Funny and Strange things about the English language…..

There was a row among the oarsmen about how to row.

Doesn’t it seem crazy that you can make amends but not one amend?

When the stars are out, they are visible,

When the lights are out, they are invisible.

If teachers taught, why didn’t preachers praught?

If a vegetarian eats vegetables, what does a humanitarian eat?

C’mon, let’s polish the Polish furniture.

The wind was too strong to wind the sail.

Since there is no time like the present, he thought it was time to present the present.

How can ‘A Slim Chance’ and ‘A Fat Chance’ be the same?

How can ‘You’re so cool’ and ‘You’re not so hot’ be different?

Why are ‘A Wise man’ and ‘A Wise guy’ opposites?

A seamstress and a sewer fell down into a sewer line.
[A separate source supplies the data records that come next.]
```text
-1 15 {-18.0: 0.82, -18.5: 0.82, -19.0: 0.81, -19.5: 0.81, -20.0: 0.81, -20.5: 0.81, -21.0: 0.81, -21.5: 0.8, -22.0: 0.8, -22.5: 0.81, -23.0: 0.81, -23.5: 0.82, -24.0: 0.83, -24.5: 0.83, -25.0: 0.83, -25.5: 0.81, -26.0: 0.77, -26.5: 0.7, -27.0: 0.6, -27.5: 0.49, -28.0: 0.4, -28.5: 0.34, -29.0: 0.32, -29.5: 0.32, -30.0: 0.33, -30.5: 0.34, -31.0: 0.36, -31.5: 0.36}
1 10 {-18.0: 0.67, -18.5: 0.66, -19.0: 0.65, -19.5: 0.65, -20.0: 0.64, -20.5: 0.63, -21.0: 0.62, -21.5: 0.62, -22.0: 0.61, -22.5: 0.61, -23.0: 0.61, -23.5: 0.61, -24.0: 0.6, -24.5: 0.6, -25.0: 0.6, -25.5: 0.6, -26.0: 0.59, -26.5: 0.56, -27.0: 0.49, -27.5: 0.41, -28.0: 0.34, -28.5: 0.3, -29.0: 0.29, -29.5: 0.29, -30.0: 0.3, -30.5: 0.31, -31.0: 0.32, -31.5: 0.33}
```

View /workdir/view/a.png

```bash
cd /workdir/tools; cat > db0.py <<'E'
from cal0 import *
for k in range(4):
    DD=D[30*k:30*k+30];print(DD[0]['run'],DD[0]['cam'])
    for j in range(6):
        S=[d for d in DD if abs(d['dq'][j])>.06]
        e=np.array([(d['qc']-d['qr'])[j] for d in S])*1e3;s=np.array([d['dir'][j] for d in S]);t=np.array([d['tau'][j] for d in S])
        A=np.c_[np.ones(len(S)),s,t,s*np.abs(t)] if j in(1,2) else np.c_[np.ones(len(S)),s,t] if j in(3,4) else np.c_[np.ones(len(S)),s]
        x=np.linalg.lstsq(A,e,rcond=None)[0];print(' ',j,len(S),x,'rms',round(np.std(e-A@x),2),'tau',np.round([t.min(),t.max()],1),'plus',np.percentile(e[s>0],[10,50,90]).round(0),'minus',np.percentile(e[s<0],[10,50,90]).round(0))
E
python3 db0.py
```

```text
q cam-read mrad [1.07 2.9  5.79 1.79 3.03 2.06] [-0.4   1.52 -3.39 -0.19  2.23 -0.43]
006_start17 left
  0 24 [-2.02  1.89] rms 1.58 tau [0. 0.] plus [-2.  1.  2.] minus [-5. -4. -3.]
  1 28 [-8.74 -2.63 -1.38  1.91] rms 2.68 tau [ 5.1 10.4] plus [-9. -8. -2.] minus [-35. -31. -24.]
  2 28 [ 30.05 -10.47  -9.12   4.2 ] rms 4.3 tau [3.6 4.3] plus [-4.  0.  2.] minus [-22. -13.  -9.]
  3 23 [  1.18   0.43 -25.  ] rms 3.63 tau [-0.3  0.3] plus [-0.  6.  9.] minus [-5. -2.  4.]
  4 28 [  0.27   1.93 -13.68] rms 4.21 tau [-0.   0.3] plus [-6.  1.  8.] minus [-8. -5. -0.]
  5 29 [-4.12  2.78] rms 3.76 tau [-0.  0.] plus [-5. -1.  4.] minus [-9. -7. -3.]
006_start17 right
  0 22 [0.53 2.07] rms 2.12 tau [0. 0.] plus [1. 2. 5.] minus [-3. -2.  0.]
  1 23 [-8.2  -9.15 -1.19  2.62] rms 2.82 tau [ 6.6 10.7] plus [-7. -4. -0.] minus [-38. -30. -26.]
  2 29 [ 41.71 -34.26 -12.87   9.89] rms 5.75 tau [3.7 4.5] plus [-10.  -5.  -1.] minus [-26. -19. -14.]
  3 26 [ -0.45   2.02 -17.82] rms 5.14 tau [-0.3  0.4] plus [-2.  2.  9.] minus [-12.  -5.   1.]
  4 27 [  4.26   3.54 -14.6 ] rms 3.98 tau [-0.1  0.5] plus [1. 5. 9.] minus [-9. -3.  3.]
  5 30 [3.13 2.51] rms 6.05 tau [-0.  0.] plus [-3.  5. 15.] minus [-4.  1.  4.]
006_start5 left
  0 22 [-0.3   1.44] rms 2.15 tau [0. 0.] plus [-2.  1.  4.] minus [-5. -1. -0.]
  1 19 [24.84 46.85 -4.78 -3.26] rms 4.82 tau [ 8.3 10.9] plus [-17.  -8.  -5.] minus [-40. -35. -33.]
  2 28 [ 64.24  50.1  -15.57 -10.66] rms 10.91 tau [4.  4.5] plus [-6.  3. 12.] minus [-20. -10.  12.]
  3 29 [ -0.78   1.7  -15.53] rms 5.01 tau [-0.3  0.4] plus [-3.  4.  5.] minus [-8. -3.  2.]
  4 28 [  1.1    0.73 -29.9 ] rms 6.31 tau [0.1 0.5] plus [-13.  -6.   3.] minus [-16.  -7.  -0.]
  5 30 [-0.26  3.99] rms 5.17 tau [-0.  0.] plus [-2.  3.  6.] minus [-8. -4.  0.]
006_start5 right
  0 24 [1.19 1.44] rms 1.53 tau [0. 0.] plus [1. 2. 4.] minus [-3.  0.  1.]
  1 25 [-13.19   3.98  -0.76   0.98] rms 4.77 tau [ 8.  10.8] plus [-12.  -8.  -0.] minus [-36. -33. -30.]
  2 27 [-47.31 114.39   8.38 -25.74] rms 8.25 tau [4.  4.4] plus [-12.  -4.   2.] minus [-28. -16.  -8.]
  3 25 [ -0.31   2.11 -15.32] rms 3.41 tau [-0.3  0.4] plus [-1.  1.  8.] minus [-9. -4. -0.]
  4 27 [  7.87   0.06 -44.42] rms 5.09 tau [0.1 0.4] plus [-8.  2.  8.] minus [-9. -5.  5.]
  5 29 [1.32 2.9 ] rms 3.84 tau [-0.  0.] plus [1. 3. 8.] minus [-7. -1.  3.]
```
The bandage was wound around the wound.

I did not object to the object.

The insurance was invalid for the invalid.

Boxing rings are square.

A guinea pig is neither from Guinea nor is it a pig.

The soldier decided to desert his dessert in the desert.

There is no egg in eggplant nor ham in hamburger; neither apple nor pine in pineapple.

Sweetmeats are candies while sweetbreads, which aren’t sweet, are meat.

The farm was used to produce produce.

English muffins weren’t invented in England or French fries in France.

If brother becomes Brethren, why doesn’t mother become Methren?

If tooth becomes teeth, why doesn’t booth become beeth?

If one goose becomes two geese, why doesn’t one moose becomae two meese?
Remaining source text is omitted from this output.